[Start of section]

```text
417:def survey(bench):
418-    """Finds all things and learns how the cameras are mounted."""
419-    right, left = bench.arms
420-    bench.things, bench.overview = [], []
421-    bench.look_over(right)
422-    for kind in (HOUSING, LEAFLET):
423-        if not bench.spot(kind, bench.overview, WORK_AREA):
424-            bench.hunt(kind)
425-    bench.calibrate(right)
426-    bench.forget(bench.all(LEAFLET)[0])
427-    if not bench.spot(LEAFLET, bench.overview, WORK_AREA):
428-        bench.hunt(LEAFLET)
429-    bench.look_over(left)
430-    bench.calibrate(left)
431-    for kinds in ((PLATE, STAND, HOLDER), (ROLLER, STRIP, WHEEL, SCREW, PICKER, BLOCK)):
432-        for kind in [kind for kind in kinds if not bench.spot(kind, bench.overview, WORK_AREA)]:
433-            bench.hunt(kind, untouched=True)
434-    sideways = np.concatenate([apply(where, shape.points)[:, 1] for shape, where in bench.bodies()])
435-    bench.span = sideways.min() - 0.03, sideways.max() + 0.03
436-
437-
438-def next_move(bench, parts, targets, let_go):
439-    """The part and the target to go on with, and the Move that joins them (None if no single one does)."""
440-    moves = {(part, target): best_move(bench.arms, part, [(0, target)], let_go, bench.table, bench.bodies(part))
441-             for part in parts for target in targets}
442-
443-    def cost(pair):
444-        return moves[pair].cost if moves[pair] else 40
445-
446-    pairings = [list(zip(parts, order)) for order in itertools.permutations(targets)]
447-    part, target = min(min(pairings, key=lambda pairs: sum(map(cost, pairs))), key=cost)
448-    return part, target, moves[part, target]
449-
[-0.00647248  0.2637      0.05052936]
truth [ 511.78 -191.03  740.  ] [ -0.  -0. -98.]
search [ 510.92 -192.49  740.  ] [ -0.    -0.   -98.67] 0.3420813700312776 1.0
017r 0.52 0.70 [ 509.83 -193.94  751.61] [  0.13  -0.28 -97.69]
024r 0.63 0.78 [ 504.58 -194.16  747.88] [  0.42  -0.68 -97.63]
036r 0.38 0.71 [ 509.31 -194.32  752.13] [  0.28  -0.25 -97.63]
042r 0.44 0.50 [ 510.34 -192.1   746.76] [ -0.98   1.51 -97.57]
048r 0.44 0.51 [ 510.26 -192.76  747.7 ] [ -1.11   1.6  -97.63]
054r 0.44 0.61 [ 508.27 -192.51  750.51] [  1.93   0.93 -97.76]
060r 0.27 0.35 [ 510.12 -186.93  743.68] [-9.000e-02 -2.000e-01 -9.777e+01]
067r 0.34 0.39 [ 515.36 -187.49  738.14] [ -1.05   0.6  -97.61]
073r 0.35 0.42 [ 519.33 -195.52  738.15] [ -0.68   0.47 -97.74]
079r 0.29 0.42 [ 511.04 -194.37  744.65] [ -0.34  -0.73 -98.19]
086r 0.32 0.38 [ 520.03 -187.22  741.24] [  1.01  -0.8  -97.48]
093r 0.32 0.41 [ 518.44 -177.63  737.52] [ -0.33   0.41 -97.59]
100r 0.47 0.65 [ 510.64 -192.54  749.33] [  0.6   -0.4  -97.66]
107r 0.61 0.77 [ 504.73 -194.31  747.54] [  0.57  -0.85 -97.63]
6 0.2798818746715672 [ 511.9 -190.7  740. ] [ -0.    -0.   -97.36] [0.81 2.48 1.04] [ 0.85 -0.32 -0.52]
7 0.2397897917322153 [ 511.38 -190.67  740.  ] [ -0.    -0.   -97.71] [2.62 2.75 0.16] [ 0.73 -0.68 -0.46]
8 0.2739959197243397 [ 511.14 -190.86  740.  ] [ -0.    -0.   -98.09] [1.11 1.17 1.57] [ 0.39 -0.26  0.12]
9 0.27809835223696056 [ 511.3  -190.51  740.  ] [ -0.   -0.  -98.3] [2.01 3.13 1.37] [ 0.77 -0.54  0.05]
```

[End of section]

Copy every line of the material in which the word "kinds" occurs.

431-    for kinds in ((PLATE, STAND, HOLDER), (ROLLER, STRIP, WHEEL, SCREW, PICKER, BLOCK)):
432-        for kind in [kind for kind in kinds if not bench.spot(kind, bench.overview, WORK_AREA)]:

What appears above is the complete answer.